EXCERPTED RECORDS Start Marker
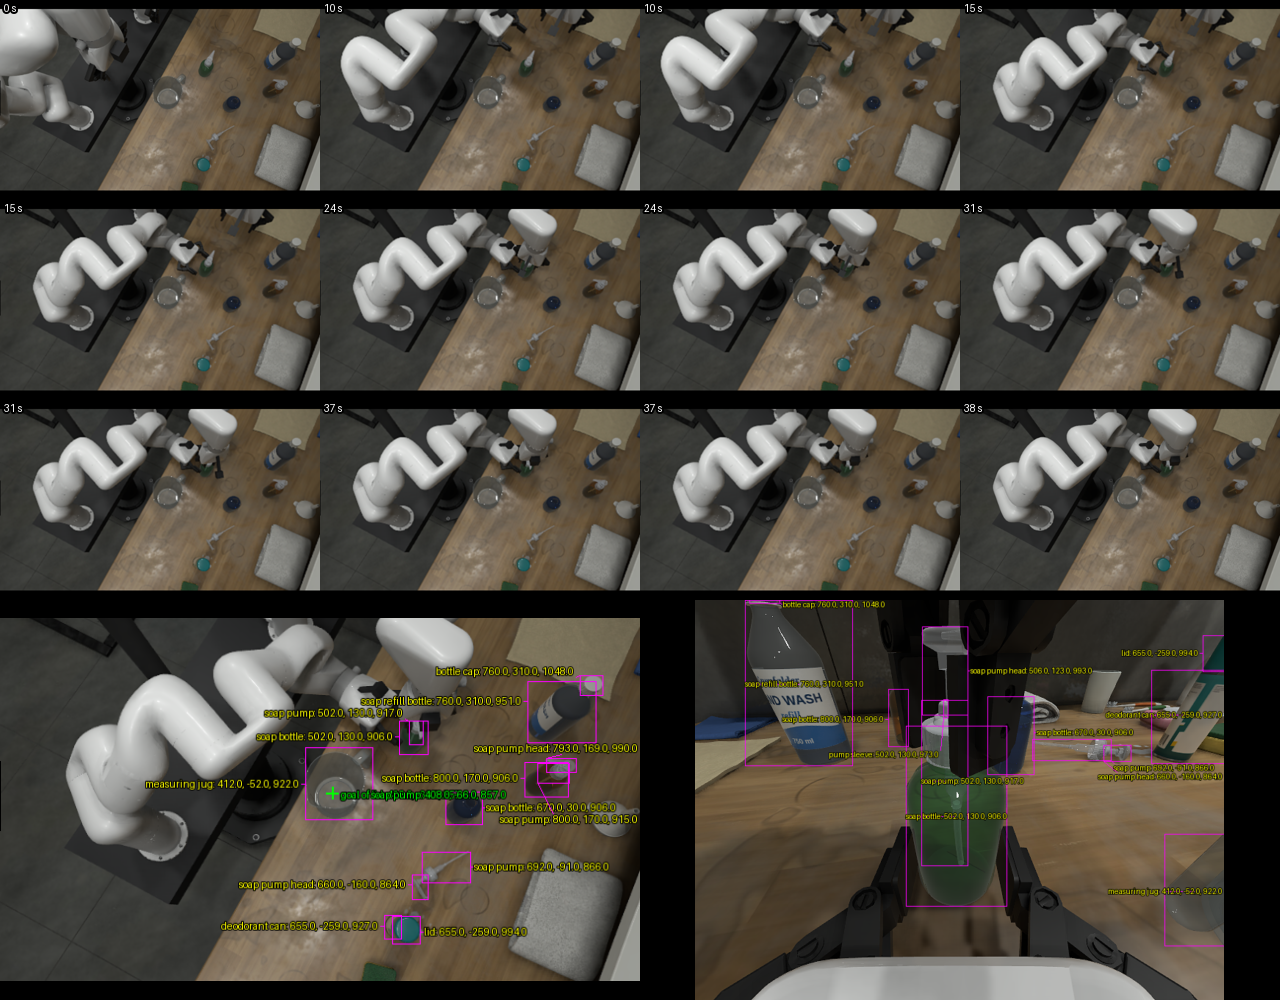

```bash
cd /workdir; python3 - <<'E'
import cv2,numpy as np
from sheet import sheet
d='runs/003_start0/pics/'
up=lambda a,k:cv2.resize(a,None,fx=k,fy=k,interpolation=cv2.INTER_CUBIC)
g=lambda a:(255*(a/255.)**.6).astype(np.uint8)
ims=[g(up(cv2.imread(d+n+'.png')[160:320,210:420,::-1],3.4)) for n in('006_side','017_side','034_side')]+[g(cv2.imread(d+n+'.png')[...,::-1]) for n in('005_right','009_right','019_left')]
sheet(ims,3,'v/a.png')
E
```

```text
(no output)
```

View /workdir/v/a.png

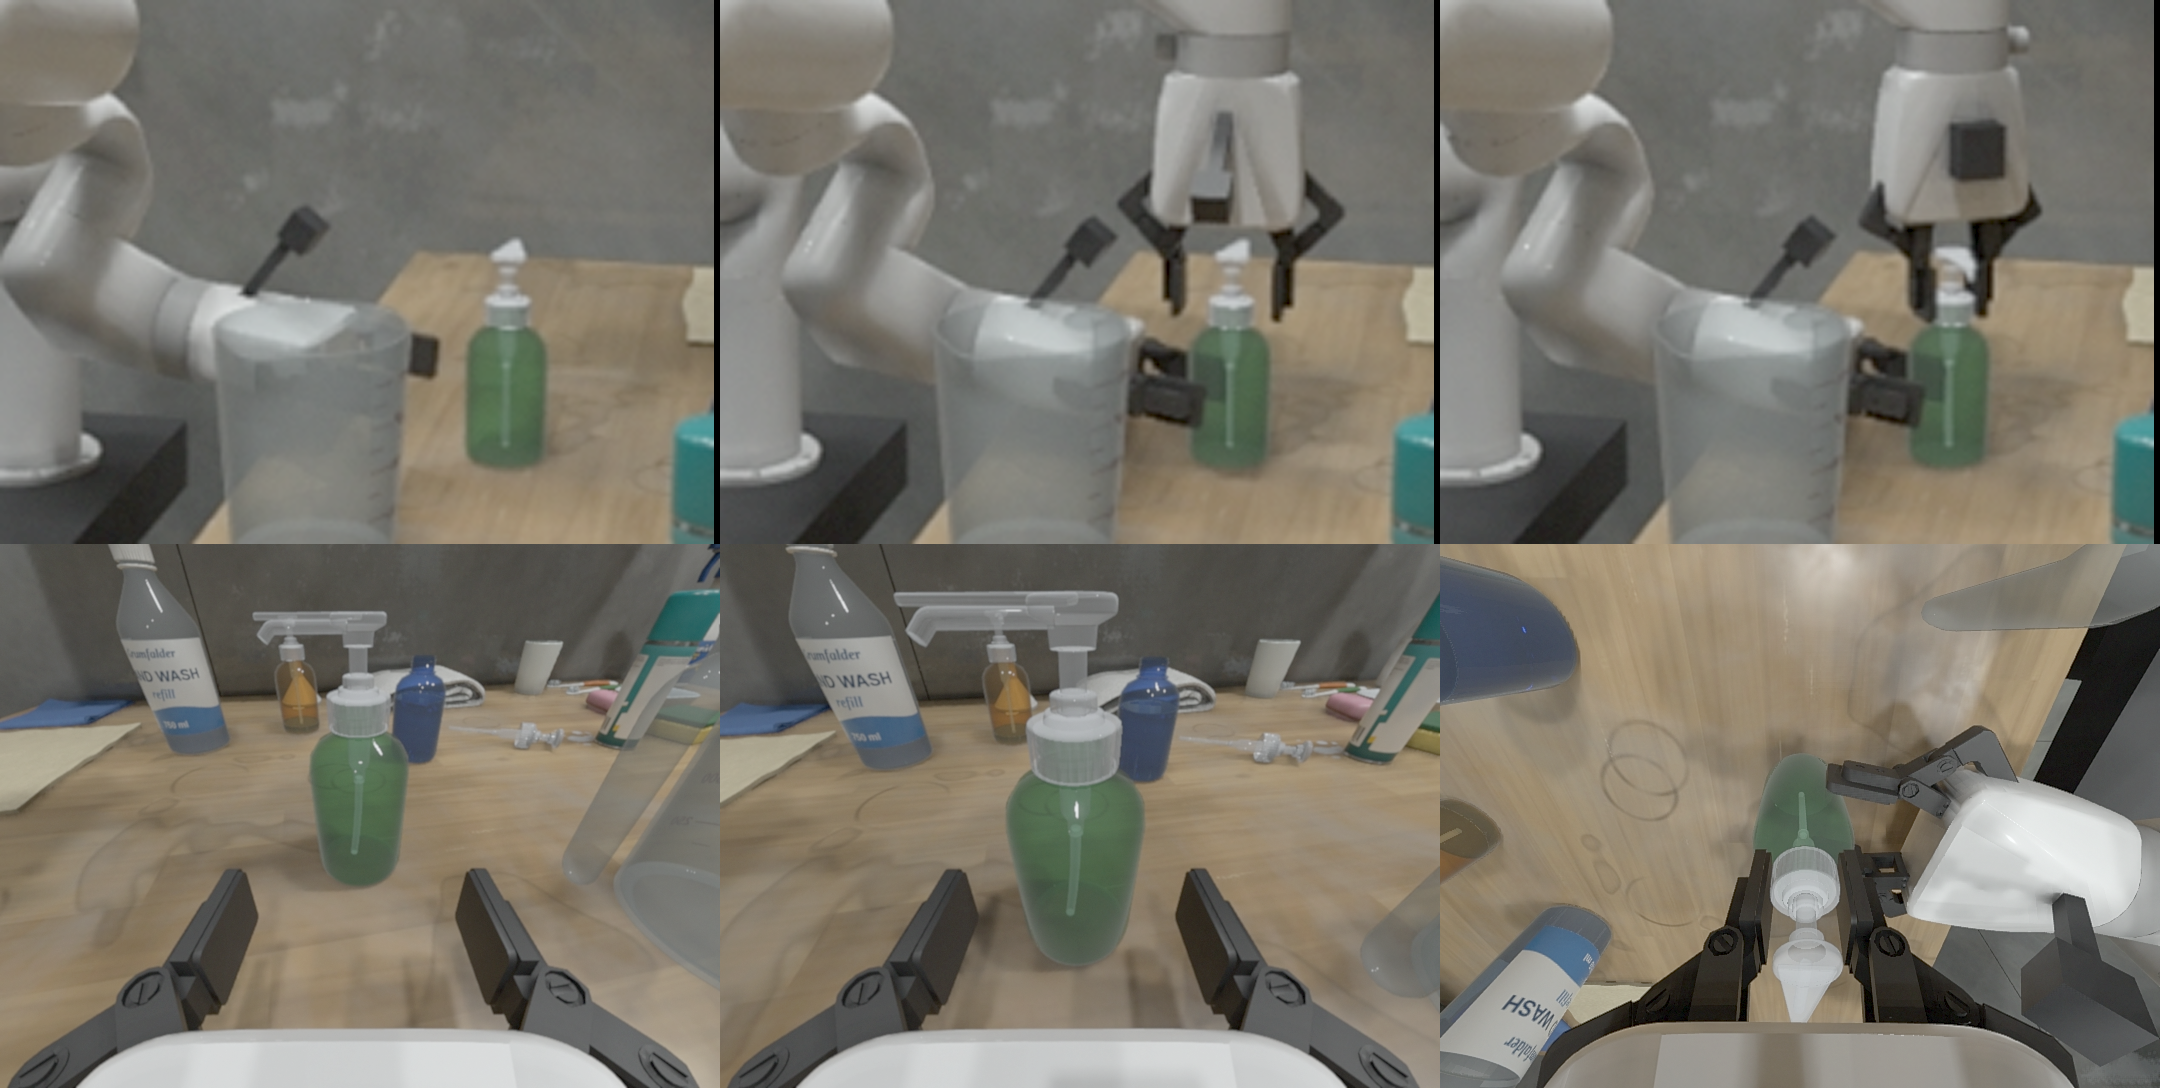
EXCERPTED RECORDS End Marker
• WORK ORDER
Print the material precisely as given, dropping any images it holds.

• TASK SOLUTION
```bash
cd /workdir; python3 - <<'E'
import cv2,numpy as np
from sheet import sheet
d='runs/003_start0/pics/'
up=lambda a,k:cv2.resize(a,None,fx=k,fy=k,interpolation=cv2.INTER_CUBIC)
g=lambda a:(255*(a/255.)**.6).astype(np.uint8)
ims=[g(up(cv2.imread(d+n+'.png')[160:320,210:420,::-1],3.4)) for n in('006_side','017_side','034_side')]+[g(cv2.imread(d+n+'.png')[...,::-1]) for n in('005_right','009_right','019_left')]
sheet(ims,3,'v/a.png')
E
```

```text
(no output)
```

View /workdir/v/a.png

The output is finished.